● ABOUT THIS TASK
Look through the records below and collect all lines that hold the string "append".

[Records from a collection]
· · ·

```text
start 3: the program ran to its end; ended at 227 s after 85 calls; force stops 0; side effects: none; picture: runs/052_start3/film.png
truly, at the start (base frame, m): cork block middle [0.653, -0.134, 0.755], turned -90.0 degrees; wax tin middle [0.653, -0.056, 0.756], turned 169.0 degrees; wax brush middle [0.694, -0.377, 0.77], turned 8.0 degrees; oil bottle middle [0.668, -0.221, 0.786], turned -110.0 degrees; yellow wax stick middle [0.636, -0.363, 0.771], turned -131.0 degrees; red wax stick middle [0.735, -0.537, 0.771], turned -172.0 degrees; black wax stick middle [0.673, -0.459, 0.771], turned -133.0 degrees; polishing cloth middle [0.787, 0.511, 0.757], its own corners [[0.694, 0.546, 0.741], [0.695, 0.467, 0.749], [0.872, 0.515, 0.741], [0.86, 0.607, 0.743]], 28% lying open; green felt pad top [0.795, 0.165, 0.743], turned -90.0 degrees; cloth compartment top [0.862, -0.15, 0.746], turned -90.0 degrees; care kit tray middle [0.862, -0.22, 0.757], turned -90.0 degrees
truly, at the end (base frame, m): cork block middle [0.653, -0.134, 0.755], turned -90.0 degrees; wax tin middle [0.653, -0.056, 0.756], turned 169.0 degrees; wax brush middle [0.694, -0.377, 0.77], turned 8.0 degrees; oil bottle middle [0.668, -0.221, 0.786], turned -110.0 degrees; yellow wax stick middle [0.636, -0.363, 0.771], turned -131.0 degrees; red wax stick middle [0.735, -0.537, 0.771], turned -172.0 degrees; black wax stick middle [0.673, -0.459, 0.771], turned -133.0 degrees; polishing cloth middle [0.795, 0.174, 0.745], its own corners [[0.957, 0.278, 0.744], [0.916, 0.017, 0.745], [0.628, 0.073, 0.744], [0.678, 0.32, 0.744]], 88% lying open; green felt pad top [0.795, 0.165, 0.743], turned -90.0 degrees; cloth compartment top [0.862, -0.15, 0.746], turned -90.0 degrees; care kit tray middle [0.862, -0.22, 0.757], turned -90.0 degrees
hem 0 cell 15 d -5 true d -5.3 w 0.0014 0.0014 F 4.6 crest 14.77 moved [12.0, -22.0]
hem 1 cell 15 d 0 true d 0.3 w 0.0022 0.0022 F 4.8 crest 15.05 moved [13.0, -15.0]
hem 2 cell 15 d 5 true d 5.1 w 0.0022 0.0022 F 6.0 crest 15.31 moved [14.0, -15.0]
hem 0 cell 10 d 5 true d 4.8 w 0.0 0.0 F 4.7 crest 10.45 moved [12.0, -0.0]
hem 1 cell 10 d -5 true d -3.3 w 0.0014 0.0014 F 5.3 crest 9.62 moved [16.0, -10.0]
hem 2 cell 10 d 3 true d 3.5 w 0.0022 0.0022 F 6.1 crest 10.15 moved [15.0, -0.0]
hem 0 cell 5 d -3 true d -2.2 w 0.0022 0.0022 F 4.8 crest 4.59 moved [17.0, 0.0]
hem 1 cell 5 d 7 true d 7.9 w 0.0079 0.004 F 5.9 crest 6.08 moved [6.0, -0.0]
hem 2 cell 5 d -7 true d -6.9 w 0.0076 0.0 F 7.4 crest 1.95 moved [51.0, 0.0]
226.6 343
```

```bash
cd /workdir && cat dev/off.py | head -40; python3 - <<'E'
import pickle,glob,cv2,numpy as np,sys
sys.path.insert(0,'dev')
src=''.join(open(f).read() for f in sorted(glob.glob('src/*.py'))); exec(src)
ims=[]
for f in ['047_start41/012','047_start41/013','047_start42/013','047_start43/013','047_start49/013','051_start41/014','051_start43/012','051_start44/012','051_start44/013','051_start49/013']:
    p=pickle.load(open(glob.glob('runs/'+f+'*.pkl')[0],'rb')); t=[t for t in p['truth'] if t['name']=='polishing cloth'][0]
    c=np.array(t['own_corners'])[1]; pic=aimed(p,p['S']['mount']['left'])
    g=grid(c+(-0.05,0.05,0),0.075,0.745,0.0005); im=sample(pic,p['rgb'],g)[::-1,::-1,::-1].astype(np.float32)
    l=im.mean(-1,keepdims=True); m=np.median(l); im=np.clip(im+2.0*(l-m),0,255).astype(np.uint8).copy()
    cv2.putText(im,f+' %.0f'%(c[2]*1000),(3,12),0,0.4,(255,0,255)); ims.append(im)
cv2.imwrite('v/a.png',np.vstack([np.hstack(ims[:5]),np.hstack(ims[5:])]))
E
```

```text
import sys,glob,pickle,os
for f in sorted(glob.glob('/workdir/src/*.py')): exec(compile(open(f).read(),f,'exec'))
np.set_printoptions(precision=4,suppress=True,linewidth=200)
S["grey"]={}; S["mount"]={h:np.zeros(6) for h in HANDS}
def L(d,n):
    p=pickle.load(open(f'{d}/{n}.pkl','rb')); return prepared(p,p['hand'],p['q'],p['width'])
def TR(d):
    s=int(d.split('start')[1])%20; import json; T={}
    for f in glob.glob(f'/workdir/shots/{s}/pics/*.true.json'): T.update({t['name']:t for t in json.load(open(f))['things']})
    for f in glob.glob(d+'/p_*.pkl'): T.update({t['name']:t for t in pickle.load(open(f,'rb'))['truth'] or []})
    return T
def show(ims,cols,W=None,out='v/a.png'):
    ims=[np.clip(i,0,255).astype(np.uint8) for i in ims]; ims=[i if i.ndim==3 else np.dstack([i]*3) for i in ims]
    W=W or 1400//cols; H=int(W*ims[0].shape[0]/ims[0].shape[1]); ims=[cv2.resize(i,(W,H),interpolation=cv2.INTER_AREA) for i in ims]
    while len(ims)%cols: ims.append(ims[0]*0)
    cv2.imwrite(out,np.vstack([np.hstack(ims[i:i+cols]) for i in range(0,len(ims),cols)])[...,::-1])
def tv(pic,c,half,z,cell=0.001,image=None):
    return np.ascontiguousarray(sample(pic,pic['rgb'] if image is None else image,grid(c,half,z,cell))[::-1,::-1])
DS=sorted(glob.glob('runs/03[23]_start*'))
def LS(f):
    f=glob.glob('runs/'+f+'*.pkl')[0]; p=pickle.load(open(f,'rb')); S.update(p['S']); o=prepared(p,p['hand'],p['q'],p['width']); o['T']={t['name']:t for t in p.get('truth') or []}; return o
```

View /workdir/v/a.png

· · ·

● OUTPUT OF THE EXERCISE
    cv2.putText(im,f+' %.0f'%(c[2]*1000),(3,12),0,0.4,(255,0,255)); ims.append(im)
    while len(ims)%cols: ims.append(ims[0]*0)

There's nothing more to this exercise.